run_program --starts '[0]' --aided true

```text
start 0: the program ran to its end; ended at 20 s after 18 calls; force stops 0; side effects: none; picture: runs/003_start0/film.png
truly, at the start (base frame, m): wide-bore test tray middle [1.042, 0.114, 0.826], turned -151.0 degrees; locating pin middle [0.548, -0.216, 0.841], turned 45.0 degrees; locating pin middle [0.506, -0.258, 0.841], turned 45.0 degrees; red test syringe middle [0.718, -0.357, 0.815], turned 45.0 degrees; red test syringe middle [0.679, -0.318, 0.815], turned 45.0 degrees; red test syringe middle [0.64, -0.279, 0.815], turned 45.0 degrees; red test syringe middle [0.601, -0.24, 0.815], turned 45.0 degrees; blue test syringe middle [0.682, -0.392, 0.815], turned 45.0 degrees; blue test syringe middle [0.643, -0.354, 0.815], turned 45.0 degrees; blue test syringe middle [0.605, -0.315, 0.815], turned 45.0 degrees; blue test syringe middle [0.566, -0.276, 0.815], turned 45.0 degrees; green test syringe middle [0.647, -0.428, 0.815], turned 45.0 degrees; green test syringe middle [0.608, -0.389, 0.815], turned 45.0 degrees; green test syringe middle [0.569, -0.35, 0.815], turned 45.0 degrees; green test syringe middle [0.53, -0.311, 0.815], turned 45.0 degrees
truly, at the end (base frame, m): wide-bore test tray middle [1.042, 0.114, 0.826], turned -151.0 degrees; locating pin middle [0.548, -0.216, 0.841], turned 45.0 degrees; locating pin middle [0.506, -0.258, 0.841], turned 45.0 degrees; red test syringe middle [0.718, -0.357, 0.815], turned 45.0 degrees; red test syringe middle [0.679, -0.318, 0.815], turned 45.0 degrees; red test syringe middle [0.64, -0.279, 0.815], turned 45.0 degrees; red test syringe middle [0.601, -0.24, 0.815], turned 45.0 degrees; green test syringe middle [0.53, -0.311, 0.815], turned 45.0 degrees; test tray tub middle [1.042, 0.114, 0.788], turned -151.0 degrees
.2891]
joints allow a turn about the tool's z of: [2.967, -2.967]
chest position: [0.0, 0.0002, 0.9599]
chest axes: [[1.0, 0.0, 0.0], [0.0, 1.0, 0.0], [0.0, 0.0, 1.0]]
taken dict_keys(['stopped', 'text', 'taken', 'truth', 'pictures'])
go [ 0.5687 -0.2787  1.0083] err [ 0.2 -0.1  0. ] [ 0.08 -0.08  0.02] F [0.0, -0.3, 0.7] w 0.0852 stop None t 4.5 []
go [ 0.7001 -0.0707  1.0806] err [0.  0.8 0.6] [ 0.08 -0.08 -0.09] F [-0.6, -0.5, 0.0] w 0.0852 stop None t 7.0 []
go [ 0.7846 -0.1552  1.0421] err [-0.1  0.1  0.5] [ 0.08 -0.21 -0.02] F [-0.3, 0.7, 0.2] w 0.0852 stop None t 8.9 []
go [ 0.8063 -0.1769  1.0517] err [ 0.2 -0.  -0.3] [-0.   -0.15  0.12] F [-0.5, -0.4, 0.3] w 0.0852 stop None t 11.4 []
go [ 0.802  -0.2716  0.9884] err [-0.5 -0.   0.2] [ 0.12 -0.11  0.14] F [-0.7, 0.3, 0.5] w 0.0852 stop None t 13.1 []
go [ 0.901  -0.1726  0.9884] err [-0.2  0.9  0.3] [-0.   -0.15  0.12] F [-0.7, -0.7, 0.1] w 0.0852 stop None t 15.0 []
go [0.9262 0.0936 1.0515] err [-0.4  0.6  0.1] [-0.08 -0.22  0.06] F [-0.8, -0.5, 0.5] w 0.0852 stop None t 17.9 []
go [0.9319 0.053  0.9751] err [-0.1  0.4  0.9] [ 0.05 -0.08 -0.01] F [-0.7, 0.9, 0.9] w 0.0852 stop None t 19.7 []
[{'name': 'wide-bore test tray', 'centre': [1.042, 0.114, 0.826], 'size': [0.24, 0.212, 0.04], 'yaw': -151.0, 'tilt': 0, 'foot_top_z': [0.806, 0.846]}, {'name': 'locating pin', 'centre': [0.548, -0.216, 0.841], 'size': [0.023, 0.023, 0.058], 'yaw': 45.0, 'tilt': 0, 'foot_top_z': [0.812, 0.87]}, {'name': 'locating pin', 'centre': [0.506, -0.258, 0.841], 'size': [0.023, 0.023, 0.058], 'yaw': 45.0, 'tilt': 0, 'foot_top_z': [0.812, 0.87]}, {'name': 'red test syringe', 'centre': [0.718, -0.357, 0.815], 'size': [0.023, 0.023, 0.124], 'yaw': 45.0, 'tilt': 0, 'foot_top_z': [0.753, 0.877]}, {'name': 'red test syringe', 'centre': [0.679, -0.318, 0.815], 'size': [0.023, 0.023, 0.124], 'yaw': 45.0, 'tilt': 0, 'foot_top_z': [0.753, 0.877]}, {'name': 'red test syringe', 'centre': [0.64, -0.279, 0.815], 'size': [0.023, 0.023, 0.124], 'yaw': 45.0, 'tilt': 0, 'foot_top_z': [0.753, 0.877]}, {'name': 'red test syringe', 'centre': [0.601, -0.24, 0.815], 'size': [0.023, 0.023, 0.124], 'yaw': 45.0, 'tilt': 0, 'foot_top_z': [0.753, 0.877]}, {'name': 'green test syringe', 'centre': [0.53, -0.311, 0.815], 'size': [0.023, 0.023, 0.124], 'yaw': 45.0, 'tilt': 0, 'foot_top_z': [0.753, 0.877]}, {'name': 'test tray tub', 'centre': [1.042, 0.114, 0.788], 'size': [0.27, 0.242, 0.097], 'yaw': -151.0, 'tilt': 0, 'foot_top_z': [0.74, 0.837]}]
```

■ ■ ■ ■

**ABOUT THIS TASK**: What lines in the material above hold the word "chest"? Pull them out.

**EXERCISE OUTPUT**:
chest position: [0.0, 0.0002, 0.9599]
chest axes: [[1.0, 0.0, 0.0], [0.0, 1.0, 0.0], [0.0, 0.0, 1.0]]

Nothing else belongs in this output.